İyiliği bilmemek...
Ne yaparsanız yapın, onun gözüne girme imkânınız yoktur. Anlamaz, anlatılamaz. Çünkü şiddetli bir önyargıya sahiptir.
Böyle kimseler, birbirlerini kolay bulur, hızlı örgütlenirler. Malum: İyilik mahcup, kötülük arsızdır. Biri sessizce, diğeri ise slogan atarak ilerler. Karşı karşıya olduğunuz şey, örgütlü kötülüktür. Gıdasını yalandan, hasetten, öfkeden, menfaatten, velhasıl bütün o çirkinliklerden alan.
Artık insan ile insaf birbirinden ayrılmış, iki yabancıya dönüşmüştür.
Sürekli sabrınıza saldırırlar. Sizi, hata yapmaya zorlarlar. Sonra da, 'bakın biz demiştik' olur. İnsanın soyu bir, huyu bin birdir. Ağır şartlar altında, kimden ne geleceğini ve nasıl olacağını asla bilemezsiniz. Bu sizi tedirgin eder, şüpheye düşürür, itimat duygunuzu zedeler. Yanınızdaki insanlara güvenirken bile sıkıntı yaşarsınız. Hele bir de, yirmi - otuz yıllık yol arkadaşlarınız, şu veya bu nedenden dolayı başka bir şeye dönüşmüşse. Dün, içinizi teslim ettiğiniz, bugün, dışarıdan saldırmaya başlamışsa. Özür dileyerek söyleyeyim; taklalar atıyorsa.
Bana göre, kanser, ülser yahut verem gibi, kötülük de bir hastalıktır. Çünkü sağlıklı insan, kötülükten medet ummaz, ondan beslenmeye tenezzül etmez. Az veya çok, karşısındakini de düşünür. En basit ifadeyle; şahsiyat yapmaz, mahreme kastetmez. Şunu bilir: Çocuklarımız sadece bize değil, herkese emanettir. Onların üzerinden anne-babayı zor durumda bırakmaya çalışmak, insan olanın yapacağı iş değildir.
Devam edelim: Böyle zamanlarda ve çoğunlukla, nezaket, korkaklık olarak görülür. Ortalığı yatıştırmak için harcadığınız çaba, attığınız adımlar, haksızlığınıza yorumlanır. Hatta, siz alçakgönüllü oldukça, bazıları alabildiğine alçaklaşır. (Tekrar özür diliyorum.) Teselli, belki şu olabilir: İnsanı daha çok insan yapan, tahammül ettiği şeylerdir.

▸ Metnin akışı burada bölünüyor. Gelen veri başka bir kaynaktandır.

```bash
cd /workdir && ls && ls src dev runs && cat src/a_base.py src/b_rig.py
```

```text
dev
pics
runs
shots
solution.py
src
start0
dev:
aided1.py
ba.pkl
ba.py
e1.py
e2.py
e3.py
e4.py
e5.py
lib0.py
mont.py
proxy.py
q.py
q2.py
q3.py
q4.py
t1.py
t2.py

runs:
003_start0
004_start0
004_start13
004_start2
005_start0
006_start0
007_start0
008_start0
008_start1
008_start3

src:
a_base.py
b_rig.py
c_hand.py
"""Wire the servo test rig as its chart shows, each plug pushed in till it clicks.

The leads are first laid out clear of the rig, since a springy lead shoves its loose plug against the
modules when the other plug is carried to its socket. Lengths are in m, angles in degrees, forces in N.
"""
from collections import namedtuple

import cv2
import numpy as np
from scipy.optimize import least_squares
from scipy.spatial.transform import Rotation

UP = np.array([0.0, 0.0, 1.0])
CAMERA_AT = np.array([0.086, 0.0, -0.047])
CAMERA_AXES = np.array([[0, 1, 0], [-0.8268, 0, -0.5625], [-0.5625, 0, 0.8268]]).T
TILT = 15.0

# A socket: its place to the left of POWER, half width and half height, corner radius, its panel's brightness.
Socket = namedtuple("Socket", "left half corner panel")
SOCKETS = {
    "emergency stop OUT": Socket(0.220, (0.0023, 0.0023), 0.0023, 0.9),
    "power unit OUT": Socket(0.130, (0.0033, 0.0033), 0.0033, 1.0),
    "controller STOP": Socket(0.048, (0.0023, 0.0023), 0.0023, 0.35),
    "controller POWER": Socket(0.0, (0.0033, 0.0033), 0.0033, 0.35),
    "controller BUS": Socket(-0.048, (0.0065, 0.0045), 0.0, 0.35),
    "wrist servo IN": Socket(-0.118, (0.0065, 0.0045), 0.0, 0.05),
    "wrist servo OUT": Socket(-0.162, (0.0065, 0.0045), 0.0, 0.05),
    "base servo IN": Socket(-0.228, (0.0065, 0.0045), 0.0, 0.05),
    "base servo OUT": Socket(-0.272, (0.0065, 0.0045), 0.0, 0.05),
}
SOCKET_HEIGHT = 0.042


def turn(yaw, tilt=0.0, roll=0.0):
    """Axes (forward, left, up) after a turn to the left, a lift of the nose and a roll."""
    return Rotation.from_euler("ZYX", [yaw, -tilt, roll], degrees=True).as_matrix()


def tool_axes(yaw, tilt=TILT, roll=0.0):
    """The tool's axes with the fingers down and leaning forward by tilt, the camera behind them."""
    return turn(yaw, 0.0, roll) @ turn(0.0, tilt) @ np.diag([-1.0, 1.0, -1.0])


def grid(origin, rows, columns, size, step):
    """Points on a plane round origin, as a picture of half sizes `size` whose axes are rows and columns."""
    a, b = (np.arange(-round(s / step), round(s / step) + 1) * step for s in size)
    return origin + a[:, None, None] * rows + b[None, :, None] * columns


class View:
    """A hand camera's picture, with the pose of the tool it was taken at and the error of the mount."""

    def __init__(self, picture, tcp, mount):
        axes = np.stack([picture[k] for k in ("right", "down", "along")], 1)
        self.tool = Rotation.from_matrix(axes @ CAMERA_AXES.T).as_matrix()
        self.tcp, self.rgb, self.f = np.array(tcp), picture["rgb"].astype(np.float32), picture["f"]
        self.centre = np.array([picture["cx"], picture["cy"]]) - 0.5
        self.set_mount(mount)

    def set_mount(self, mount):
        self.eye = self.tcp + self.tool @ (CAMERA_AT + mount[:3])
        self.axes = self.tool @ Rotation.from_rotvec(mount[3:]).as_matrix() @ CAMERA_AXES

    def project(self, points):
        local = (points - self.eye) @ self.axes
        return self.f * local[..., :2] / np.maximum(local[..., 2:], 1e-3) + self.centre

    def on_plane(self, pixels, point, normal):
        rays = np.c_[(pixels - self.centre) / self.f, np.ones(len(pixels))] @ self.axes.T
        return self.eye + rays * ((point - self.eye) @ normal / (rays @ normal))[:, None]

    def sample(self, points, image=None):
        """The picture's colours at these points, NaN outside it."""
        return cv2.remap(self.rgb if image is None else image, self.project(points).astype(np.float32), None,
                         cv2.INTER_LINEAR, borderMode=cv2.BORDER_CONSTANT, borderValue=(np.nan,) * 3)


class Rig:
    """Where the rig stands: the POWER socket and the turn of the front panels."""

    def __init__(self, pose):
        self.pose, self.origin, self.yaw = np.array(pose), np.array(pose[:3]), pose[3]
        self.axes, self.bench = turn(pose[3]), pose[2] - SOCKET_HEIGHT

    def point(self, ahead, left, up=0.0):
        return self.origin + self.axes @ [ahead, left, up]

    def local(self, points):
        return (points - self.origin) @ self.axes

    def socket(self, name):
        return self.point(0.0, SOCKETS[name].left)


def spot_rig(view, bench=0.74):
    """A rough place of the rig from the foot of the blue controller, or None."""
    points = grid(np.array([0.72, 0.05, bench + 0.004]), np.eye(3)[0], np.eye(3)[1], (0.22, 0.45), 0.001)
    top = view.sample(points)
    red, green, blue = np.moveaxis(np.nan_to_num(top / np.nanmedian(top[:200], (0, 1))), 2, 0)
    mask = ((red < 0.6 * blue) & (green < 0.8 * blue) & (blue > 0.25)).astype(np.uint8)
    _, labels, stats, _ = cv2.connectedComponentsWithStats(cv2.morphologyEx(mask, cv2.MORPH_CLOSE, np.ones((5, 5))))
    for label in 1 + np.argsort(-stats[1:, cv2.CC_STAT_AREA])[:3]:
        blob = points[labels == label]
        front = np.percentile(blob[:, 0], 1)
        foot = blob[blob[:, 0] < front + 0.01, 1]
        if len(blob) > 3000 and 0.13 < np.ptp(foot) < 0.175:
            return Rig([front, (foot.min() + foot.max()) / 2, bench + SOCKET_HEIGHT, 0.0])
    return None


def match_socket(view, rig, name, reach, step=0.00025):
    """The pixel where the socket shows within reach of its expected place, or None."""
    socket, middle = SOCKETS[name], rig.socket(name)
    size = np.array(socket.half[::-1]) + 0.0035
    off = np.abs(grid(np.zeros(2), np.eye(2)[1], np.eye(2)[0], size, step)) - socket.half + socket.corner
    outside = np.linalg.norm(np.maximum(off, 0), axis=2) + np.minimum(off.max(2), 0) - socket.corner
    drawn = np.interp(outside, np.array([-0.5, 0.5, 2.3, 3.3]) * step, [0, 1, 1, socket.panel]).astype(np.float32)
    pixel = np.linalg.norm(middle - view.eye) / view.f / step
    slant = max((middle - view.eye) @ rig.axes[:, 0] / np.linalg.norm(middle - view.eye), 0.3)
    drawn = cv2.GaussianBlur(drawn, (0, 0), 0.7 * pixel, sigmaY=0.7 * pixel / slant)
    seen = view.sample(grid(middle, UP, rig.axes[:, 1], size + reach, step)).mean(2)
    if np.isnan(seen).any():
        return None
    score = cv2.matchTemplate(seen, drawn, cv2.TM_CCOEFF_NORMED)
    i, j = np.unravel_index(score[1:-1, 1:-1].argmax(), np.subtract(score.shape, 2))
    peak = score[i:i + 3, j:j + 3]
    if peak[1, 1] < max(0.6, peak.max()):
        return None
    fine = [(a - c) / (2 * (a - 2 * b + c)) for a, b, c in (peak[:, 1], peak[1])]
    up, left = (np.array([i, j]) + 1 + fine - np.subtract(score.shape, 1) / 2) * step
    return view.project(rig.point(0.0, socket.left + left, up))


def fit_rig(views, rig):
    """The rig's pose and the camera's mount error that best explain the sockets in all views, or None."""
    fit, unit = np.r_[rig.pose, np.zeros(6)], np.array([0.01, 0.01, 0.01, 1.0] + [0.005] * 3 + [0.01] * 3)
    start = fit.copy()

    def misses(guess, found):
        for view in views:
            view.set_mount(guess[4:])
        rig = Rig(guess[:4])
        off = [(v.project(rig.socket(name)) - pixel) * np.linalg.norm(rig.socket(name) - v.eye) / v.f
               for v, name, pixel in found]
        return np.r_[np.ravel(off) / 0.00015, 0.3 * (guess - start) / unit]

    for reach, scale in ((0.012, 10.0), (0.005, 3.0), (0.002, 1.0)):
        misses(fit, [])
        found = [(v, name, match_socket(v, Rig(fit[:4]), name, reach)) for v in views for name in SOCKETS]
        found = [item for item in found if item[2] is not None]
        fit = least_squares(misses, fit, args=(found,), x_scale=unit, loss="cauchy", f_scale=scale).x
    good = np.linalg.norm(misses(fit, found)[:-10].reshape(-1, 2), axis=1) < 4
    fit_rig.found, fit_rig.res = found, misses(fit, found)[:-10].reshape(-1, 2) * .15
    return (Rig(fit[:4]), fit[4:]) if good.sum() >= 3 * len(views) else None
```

Uzun sözün kısası, aylardır içinde bulunduğumuz durum, tam olarak şudur: 'Adalet, hakkaniyet, merhamet gibi asırlardır insanlar arasında pusula ve terazi işlevi gören duygu ve hassasiyetler de işimize yaramıyor artık.' (Ali Görkem Userin, İtibar, sayı 31)
Elbette bazı ihmaller ve suiistimaller olmuştur, olacaktır. Hata yapmak ve şaşırmak, insana mahsustur. Buna karşılık, sadece olumsuzlukları görmek ve göstermek, dürüstlükle açıklanamaz.
Fıtratımız gereği, hepimizin zayıf bir tarafı vardır. Ayrıca, dünyadayken aldığımız birkaç yara. İnsanın o tarafını araştırmak, bulup ifşa etmek, gazetecilik olamaz. Daha fenası, böyle bir şeyi desteklemektir, yayılmasına katkı sağlamaktır.
İşinde-gücünde olan bir çiftçinin konuşmalarını bile o kadar yıl dinlerseniz, ona her istediğinizi söyletebilirsiniz. Hayatımız, maalesef, böyle bir çağa denk geldi.
Güzel bir atasözü vardır: 'Ölüsü olan gülmüş de, delisi olan gülmemiş.' Bir kelimelik değişiklikle, bu sözü günümüze getirelim: Ölüsü olan gülmüş de, kötüsü olan gülmemiş. Galiba böyle bir cenderenin içindeyiz.
Bütün bu yazdıklarımızın özeti, ne olabilir? Aklıma ilk gelen: İyiliği bilmemek, kötülüğü de beraberinde getiriyor.
Kötülerin kötülüklerinden Allah'a sığınırız.